L'Onu divenne il teatro per una commedia a colpi di bugie, di documenti falsi, di inchieste manipolate, mentre Bush cercava di legittimare l'attacco che aveva deciso di imporre al mondo - e anche al suo establishment, dove pure c'erano molte resistenze. E un altro tipo di guerra era già cominciata, con il diavolo vestito da musulmano e lo ‘scontro di civiltà’ che penetrava nelle società.
Ancora una volta, eccolo il mezzo perfetto del potere per recuperare terreno, inducendo la gente a dividersi su frontiere artefatte e non su quelle vere - quelle che dovrebbero unire i piccoli, gli onesti, gli sfruttati. Sapevamo che avremmo fatto Firenze ai confini dell'attacco all'Iraq. E che dovevamo pensare a qualcosa. Avevamo movimenti forti, mobilitazioni potenti, e finalmente una rete che con un click di computer ci teneva insieme in tutto il pianeta. Una bella differenza rispetto ai tempi eroici del pacifismo europeo degli anni Ottanta, dove per parlarsi bisognava incontrarsi di persona, l'Europa ancora si percorreva in treno, e a separarci dall'est c'era il Muro di Berlino.

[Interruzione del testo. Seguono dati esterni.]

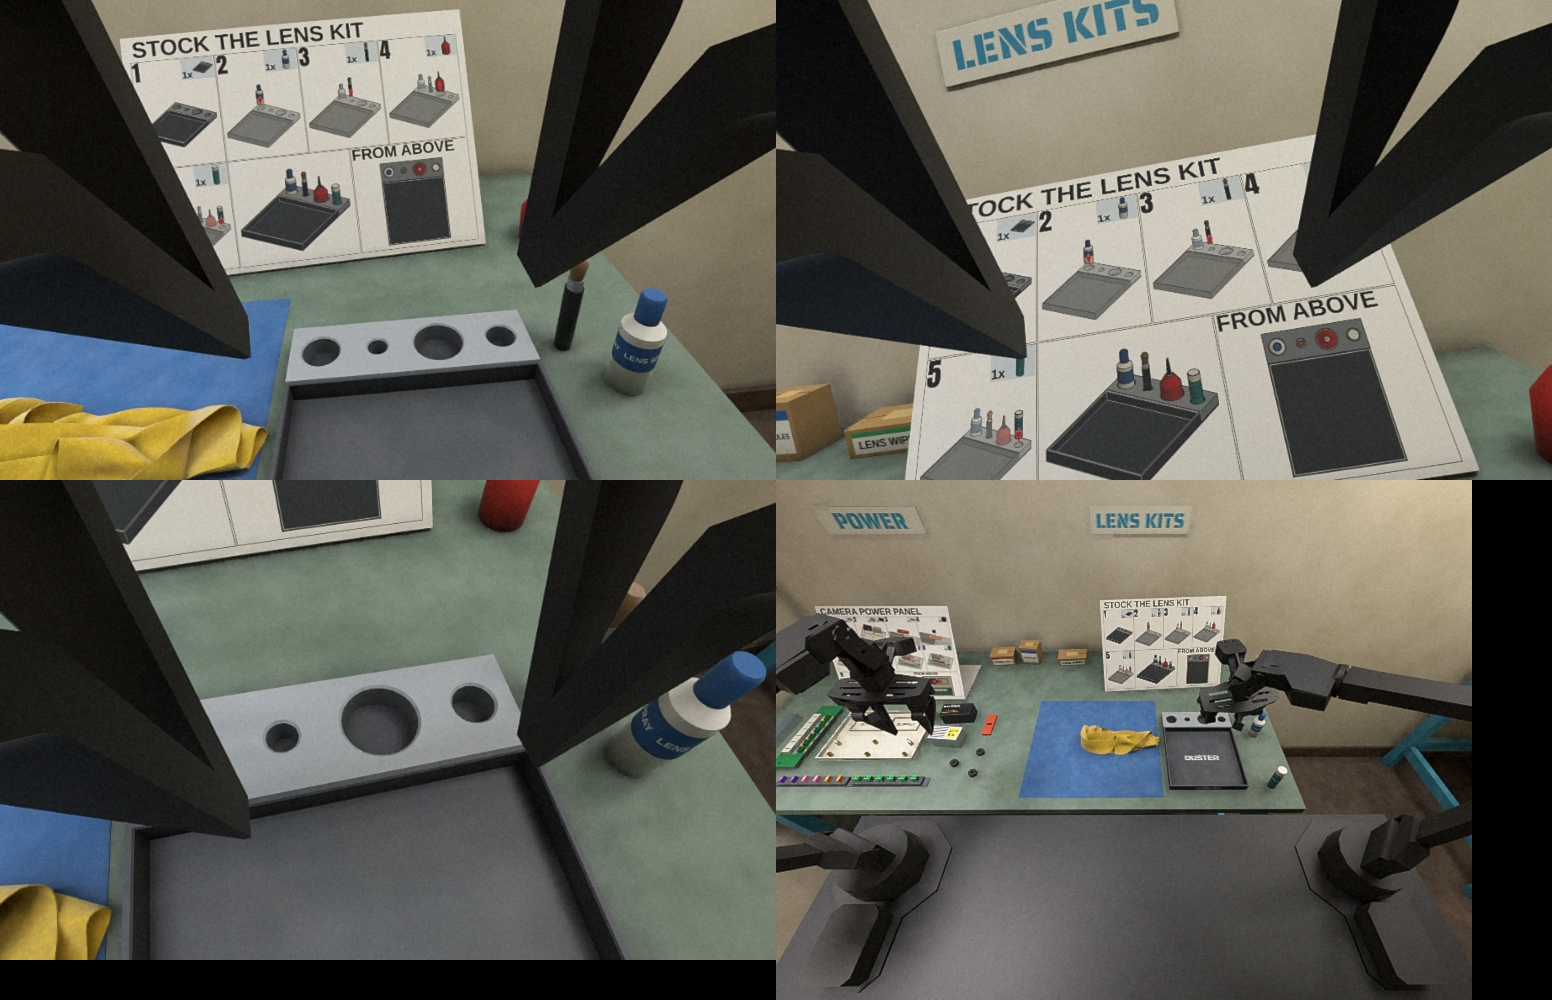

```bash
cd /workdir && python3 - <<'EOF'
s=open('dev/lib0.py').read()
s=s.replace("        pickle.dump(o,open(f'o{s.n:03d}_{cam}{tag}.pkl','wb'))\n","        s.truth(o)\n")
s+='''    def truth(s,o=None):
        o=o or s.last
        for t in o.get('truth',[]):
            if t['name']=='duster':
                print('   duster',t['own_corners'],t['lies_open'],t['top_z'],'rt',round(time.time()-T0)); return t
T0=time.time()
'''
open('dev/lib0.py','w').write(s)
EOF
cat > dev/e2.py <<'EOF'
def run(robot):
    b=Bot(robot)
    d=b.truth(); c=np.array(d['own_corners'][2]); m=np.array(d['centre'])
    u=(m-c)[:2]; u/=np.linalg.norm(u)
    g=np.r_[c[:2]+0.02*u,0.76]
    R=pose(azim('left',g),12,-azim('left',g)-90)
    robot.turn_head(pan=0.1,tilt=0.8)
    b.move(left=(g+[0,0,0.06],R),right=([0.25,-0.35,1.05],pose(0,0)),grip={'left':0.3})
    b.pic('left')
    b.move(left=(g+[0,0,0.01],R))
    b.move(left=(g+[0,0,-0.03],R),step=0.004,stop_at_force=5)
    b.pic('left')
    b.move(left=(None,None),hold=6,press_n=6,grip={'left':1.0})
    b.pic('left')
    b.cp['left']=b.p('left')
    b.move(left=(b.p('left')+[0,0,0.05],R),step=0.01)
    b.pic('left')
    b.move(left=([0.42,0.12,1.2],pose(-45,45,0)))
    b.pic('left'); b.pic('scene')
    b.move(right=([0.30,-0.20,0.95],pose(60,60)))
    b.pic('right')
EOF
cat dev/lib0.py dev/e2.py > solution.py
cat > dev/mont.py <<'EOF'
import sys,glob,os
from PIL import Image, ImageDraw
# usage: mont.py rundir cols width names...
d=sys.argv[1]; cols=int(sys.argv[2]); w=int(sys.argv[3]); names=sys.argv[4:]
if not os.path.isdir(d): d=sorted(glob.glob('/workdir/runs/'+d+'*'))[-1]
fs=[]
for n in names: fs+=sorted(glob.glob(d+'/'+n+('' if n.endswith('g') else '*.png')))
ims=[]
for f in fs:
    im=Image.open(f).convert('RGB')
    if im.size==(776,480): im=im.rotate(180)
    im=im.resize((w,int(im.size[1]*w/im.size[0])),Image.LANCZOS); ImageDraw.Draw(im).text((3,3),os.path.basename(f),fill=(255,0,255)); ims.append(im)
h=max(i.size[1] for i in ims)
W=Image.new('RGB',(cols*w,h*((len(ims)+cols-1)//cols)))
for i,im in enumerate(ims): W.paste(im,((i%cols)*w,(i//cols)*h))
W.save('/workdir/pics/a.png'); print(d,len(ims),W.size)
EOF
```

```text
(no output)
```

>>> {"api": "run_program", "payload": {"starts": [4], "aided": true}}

L'idea venne fuori facilmente: scendere in piazza tutti lo stesso giorno. La negoziazione sui dettagli però durò a lungo. Molti volevano una data ravvicinata, a dicembre, per paura di arrivare dopo l'attacco. Noi insistevamo sulla necessità di avere il tempo per prepararla bene, per costruire la partecipazione di popolo. Alla fine decidemmo per il 15 febbraio. Poi cominciò la discussione sull'appello. Poche righe, pochissime. Ogni parola in più avrebbe significato qualcuno in meno. Sapevamo di essere una coalizione tremendamente eterogenea. E che dovevamo raccogliere tutti. Ci serviva chiunque dicesse no alla guerra. Ci sono i momenti in cui è bene andare a fondo nei contenuti. Ma se serve uno schieramento vasto per portare a casa un obiettivo, allora è diverso. Allora ti servono tutti, dalle monache agli antimperialisti. Al Forum di Firenze, una grande assemblea annunciò l'appuntamento. Due mesi dopo, a Porto Alegre, imbarcammo tutti i non europei.
Il 15 febbraio le manifestazioni cominciarono quando da noi era ancora notte fonda. Seguendo i fusi orari, attraversarono tutto il pianeta. Cominciarono la Nuova Zelanda e l'Australia, il Giappone e poi via via fino agli Stati Uniti, dove il movimento pacifista cominciò la sua riscossa, che lo riportò in poco tempo a essere il più grande del mondo.
Pure al Polo Nord, fecero una manifestazione. Quella di Roma fu la più grande. Inglesi e spagnoli dietro a noi, di poco. Il New York Times scrisse che eravamo la seconda superpotenza mondiale. Poi Bush attaccò l'Iraq. E al nostro interno, masochisti come sappiamo essere solo a sinistra, cominciò una discussione infinita sul fatto che avevamo perso. Come se fosse stato possibile illudersi di sconfiggere i poteri forti in un giorno, con un corteo sia pure immenso e grande quanto il mondo. Fra accettare le compatibilità date, chinando la testa, e buttarsi in imprese impossibili c'è un'altra via: fare politica. Che significa provare a fare quello che serve per cambiare i rapporti di forza a vantaggio del cambiamento. E che è compito primo delle organizzazioni di società civile progressista, perché è nella testa delle persone che va sconfitta l'egemonia culturale dell'avversario. Quel movimento non resse a lungo, ma seminò però ovunque il dubbio sulla bontà della guerra, le tolse pian piano consenso. Decostruì le basi dello scontro di civiltà. Diede fiducia ai militanti progressisti arabi, molti dei quali fanno risalire a quella data il preludio delle primavere arabe. E concimò negli Usa il campo sociale da cui è spuntato Obama.
Una bella storia, di cui siamo stati parte. Da tenersi cara per ricordare che sfidare i forti, anche quando sembrano invincibili, è sempre possibile.